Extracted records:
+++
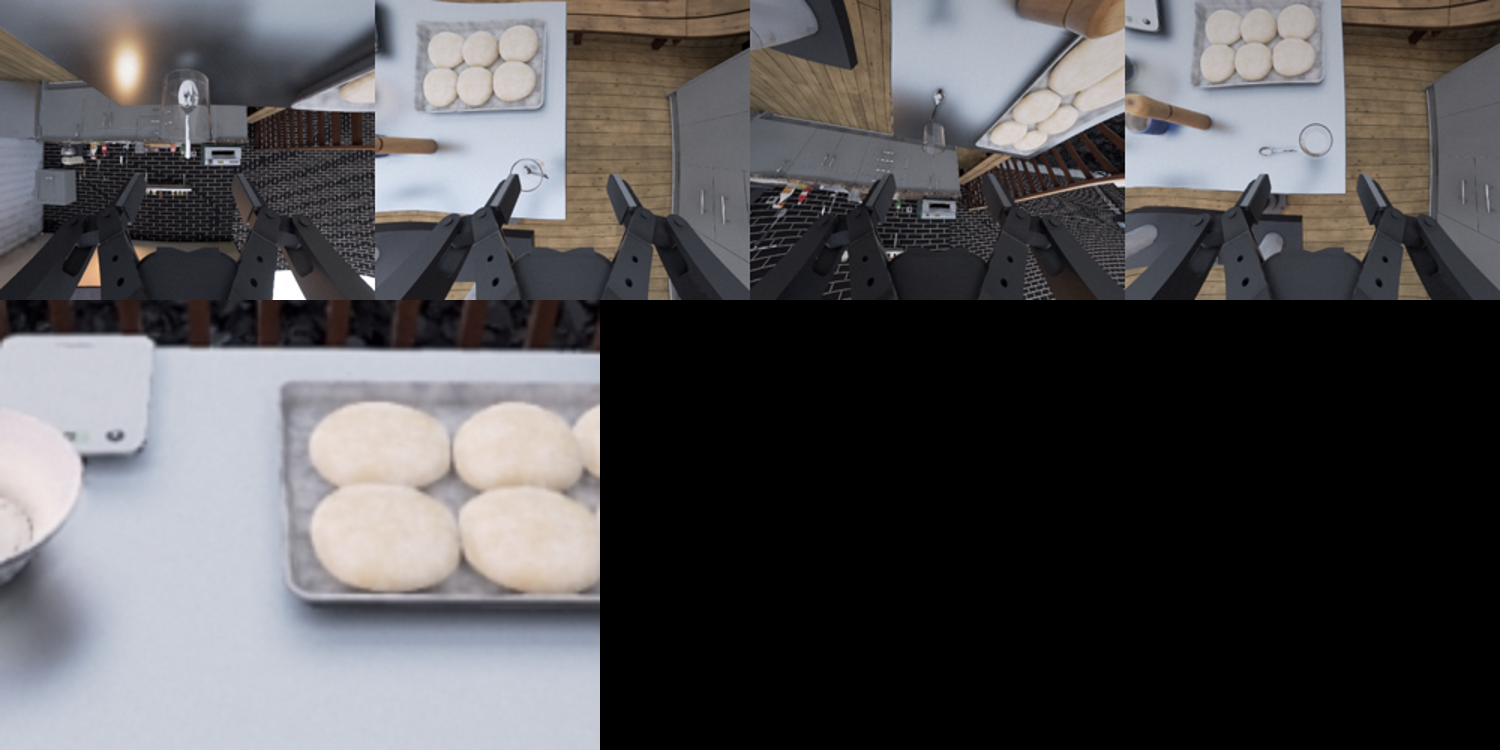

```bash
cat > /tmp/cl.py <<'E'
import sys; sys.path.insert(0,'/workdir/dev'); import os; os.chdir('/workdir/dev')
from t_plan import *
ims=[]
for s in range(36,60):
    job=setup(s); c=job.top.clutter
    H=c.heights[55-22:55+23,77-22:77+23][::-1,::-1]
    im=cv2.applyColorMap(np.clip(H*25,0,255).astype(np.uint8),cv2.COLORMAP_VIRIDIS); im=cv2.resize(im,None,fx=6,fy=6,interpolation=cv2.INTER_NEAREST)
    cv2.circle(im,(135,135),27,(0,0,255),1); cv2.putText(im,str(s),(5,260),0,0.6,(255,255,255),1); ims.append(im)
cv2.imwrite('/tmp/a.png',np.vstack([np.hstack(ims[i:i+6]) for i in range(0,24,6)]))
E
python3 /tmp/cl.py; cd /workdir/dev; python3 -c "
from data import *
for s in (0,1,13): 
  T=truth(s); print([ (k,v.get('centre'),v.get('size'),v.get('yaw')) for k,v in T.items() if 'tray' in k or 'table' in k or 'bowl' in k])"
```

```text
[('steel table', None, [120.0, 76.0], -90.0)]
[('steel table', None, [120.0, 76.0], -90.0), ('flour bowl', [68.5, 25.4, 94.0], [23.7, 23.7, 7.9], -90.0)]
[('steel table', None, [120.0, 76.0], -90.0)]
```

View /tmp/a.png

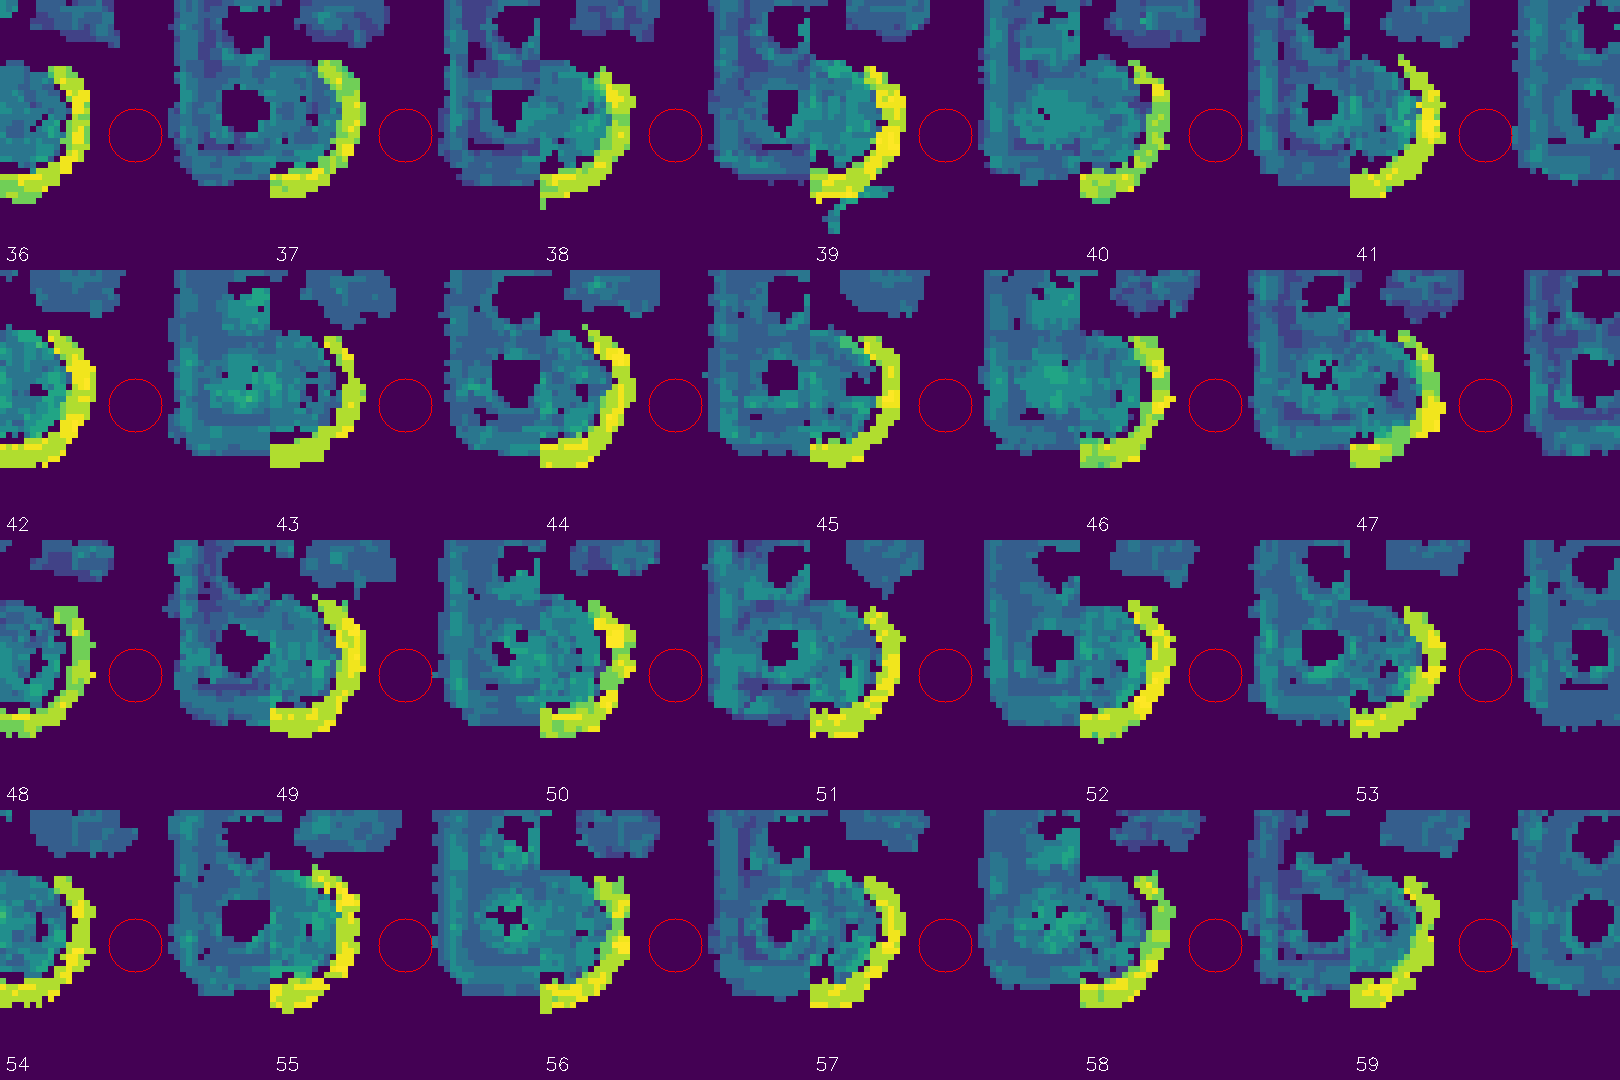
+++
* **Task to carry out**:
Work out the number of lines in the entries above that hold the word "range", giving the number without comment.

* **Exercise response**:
2